On the horizon: exploring investment trends
Genghis Lloyd-Harris, Senior Advisor at life sciences investment firm Abingworth, and Jonathan Tobin, Partner at life science venture capital firm Brandon Capital, joined our Ventures team as investors in residence in November 2023. Our Investor and External Relations Lead, Tanya Hughes, spoke to them about the current market and how their new roles will fit into it.
- June 11 2024
- Tanya Hughes, Investor and External Relations Lead
- 5 minute read
Tell us about the oncology venture landscape in 2024.
GLH: The first thing is there's been a drop off in venture funding. The biotech sector reached its peak in 2021 and since then, we've been in a downswing. The Biotechnology Innovation Organization estimates that in 2023 there was $8.6bn globally that went into oncology venture deals, but in 2021 there was $18.1bn. The number of mergers and acquisitions (M&As) in 2021 was higher than at any time in the last ten years, and then it came down. M&A is picking up again now because valuations became cheaper. That was long predicted and it's finally happening.

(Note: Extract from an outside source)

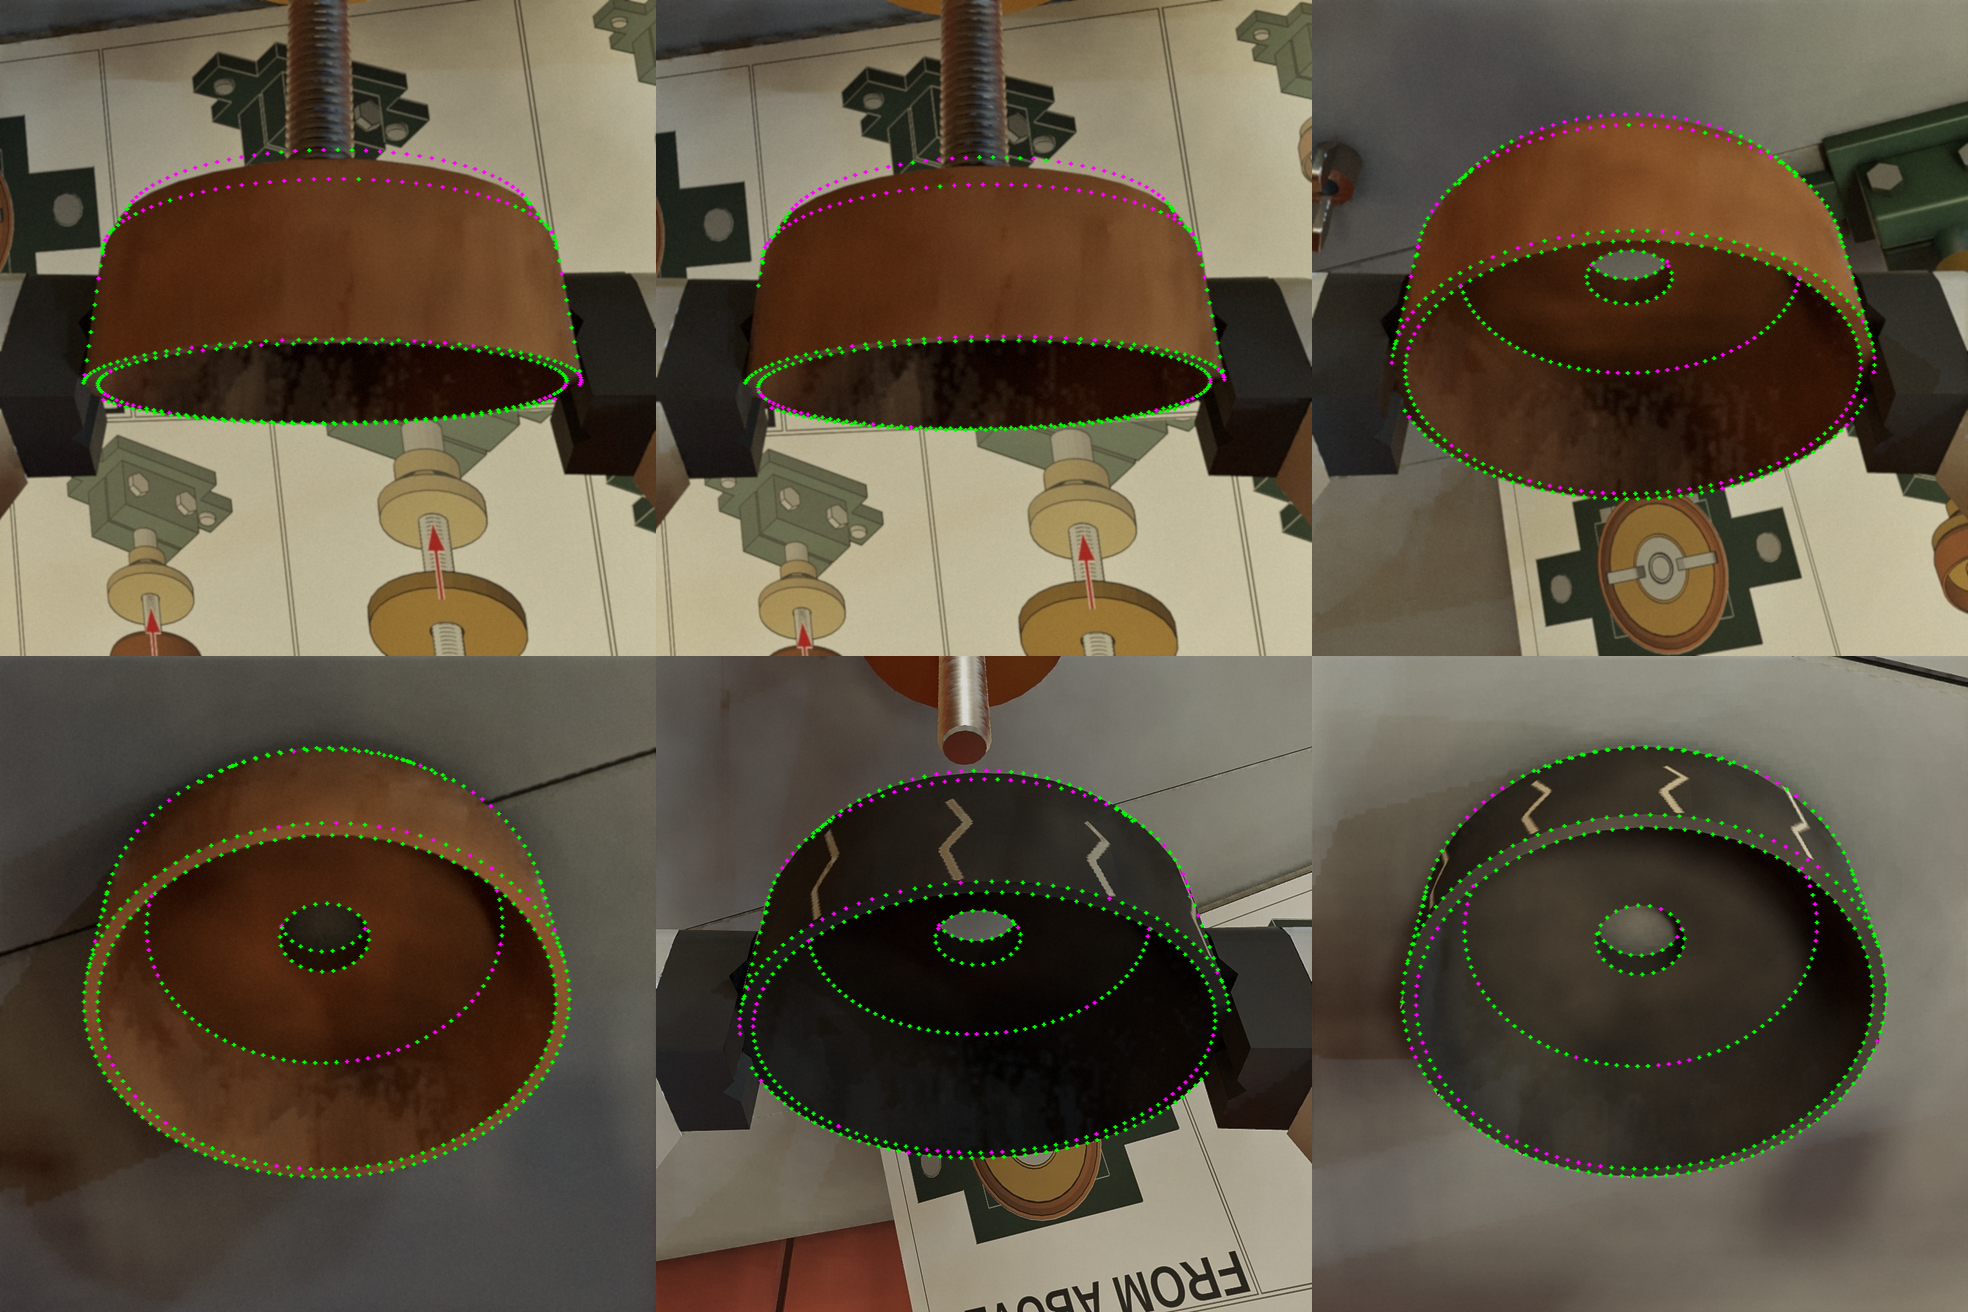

One of the great things about Cancer Research Horizons' Seed Fund is that we're here in good times and bad times. The fact that it's a winter for biotech doesn't alter the fact that we're here and willing to stand by the academics who are innovating and trying to get their products through to the clinic.
Is oncology holding up within this biotech winter?
JT: As a share, it’s probably down a bit, but oncology will always be interesting to investors because it's just such a big market. It affects one in two people in their lifetime. There are lots of great breakthroughs, but there are still massive medical needs. The areas in oncology that are attracting most attention are antibody drug conjugates (ADCs), where there's been over $100bn of M&A deals in the last two years, and the radioligand space, which was always thought to be logistically too complicated to become mainstream. But, ultimately, clinical data trumps everything else.
Cell therapy’s been really tough. It's been tricky to raise money in this funding environment for companies that need bricks and mortar. If you need to raise well over $100m to get clinical proof-of-concept, that's a tough place to be, especially in Europe.
GLH: And cancer vaccines are very hot. Because of the pandemic and people understanding messenger RNA vaccines, cancer vaccines are back in favour. We have a brilliant example in our portfolio, Infinitopes.
The fact that it's a winter for biotech doesn't alter the fact that we're here to stand by the academics who are innovating.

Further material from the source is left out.